Dr Phil’s big mistake was not backing away from this call in 2021, when the economy was clearly bouncing back. And the fact that his board didn’t make him do so shows that something needed to be done with the whole interest rate setting process and the associated board making those decisions. 

The chart below (which, ironically, came from the RBA) showed how strongly the economy was growing in late 2020 and then across 2021, when the board should have made Dr Phil go public to back down on that 2024 call. 

This was a group failure and a failure of the RBA’s board process, which is why I like what’s being proposed. So, what are the key recommendations? And what will they mean?  

Here’s a quick list of the key changes and their implications: 

  1. One board, dominated by economic experts, will set interest rates. That’s good but it still needs a few people from the real world.
  2. Another board will act like a company board for all the other functions of the Reserve Bank.
  3. The inflation target of 2-3% will remain.
  4. Beating inflation and trying to maximise employment remain as the Reserve Bank’s two key goals.
  5. There will be regular press conferences after a rates decision, like in the US, which is a good thing. I’ll look at this in more detail later.
  6. The new board will comprise the RBA Governor, the Deputy Governor and the Treasury secretary, plus six other voting members.
  7. Board members’ votes will be published. Once a year they will get to go public with their views, which will make headlines and put a lot more pressure on Dr Phil or whoever replaces him after September.
  8. One board member will come from the ACTU. The AFR says it will be Iain Ross, who was president of the Fair Work Commission. Ross is bound to disagree with the Governor and the board at times if we go through another 10 rate rises in less than a year.
  9. There’ll be eight rather than the current 11 meetings a year and the new system is set to be in place by July next year.
  10. And there will be five-year reviews of the RBA, which makes sense.

 

I like many aspects of these changes but it’s the press conference I like the most. Facing the press after a decision will mean the Governor and the board will face a grilling, like what the US Federal Reserve’s chair Jerome Powell faces after a rate rise or cut. 

Sometimes financial markets go up or down after a decision but after the conference, when more clarity or uncertainty emerges, the markets can go in the opposite direction. An RBA Governor will have to be a good communicator. 

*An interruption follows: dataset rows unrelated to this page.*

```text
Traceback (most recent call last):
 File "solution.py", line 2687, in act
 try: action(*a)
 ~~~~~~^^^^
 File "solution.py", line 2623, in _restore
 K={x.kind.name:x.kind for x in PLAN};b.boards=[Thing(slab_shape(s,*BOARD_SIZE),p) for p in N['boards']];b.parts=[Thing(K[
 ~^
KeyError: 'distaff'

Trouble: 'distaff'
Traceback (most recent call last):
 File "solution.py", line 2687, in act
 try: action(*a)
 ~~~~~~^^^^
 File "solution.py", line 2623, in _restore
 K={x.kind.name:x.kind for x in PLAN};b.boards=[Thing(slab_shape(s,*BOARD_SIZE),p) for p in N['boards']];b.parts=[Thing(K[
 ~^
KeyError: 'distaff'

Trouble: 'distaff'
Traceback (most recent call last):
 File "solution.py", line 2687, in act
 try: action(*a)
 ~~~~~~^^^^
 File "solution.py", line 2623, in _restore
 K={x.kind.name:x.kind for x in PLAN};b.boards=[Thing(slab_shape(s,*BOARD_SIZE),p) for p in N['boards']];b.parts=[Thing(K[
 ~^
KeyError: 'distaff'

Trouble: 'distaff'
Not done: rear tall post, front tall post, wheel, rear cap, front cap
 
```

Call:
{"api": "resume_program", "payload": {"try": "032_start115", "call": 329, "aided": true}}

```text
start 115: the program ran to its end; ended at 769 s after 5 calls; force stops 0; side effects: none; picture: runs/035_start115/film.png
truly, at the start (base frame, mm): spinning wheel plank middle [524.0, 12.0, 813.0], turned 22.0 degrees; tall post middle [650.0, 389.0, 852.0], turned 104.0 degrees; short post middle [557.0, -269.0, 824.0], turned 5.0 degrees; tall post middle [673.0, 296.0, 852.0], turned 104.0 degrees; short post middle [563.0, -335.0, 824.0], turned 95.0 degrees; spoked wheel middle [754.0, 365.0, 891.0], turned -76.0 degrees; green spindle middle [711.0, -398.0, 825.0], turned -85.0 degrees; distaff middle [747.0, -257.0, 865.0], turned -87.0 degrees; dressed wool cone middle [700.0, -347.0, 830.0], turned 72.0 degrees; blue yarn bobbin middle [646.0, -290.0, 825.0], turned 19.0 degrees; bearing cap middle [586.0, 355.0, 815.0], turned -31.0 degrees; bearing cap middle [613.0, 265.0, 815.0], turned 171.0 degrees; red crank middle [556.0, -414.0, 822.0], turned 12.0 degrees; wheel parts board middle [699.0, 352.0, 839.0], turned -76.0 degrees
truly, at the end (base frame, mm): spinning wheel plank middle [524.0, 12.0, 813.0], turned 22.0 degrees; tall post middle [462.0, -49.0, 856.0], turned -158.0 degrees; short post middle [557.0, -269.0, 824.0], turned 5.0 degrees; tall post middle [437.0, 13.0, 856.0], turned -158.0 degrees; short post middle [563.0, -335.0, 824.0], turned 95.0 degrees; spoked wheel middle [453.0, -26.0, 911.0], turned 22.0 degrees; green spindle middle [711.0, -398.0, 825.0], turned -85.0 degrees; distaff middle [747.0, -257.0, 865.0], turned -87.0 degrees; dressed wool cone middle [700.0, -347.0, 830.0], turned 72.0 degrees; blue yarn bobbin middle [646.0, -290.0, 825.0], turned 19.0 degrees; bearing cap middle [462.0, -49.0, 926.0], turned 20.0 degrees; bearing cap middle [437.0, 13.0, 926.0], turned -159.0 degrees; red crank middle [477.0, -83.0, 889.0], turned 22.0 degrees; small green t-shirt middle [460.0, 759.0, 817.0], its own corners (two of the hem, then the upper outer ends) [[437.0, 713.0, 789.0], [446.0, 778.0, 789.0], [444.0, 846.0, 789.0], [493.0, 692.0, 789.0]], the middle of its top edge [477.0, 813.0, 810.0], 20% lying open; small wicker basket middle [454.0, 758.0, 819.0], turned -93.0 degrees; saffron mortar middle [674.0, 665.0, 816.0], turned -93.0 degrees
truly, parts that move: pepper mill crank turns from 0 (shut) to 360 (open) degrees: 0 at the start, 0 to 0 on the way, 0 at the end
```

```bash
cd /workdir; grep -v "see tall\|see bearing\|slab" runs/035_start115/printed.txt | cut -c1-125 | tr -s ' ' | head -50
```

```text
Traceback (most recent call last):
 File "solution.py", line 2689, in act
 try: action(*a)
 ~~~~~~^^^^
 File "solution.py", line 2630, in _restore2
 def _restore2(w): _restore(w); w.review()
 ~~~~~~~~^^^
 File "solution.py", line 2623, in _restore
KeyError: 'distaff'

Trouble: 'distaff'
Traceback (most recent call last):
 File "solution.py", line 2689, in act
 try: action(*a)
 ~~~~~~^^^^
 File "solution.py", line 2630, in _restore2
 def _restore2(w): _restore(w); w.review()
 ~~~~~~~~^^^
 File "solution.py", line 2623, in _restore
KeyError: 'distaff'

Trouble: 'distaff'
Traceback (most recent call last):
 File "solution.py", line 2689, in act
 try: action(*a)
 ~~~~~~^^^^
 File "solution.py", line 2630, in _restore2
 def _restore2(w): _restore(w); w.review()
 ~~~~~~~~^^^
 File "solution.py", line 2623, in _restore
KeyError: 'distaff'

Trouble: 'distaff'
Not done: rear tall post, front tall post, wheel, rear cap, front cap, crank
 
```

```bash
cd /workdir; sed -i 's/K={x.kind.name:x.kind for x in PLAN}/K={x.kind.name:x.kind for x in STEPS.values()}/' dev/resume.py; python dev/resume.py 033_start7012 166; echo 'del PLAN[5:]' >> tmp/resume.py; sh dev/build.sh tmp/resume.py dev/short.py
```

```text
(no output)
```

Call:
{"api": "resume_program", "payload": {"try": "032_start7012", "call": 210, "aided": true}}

When I hosted my Sky Business TV program and Glenn Stevens and his board were keeping interest rates too high and I (along with others) was bagging him, it was impossible to get an interview with him. The pressure saw him grant David Koch a one-on-one, but the fact he selected just one person to question him showed how the public message from the RBA was often in the hands of one man, who had a lot of power. 

By the way, Glenn eventually had to wield to criticism and the economy and cut interest rates ‘big time’. If he’d faced the press more often, he would’ve moved much earlier and the economy and the consumers, wage earners, businesses and the unemployed would’ve suffered less. 

This power that RBA bosses wield wasn’t lost on Treasurer Jim Chalmers. “One of the themes that emerges from the review is how we make sure that the views of the governor around the decision-making table can be tested,” Dr Chalmers said. 

Not surprisingly, Dr Phil didn’t agree with Dr Jim. 

“So, the idea that the board members sit there meekly, and accept the recommendation that I put to them is very far from the reality that I’ve lived as the governor,” he said. 

To me, that either implies that the board agreed with his 2024 call and never challenged him about backing away from it, or else they did complain about the soundness of the decision and Dr Lowe used his ‘imperial’ power to reject their suggestions. 

As comedian Mel Brooks in his film History of the World declared: “It’s good to be king.” However, it’s not always great for the subjects of that king!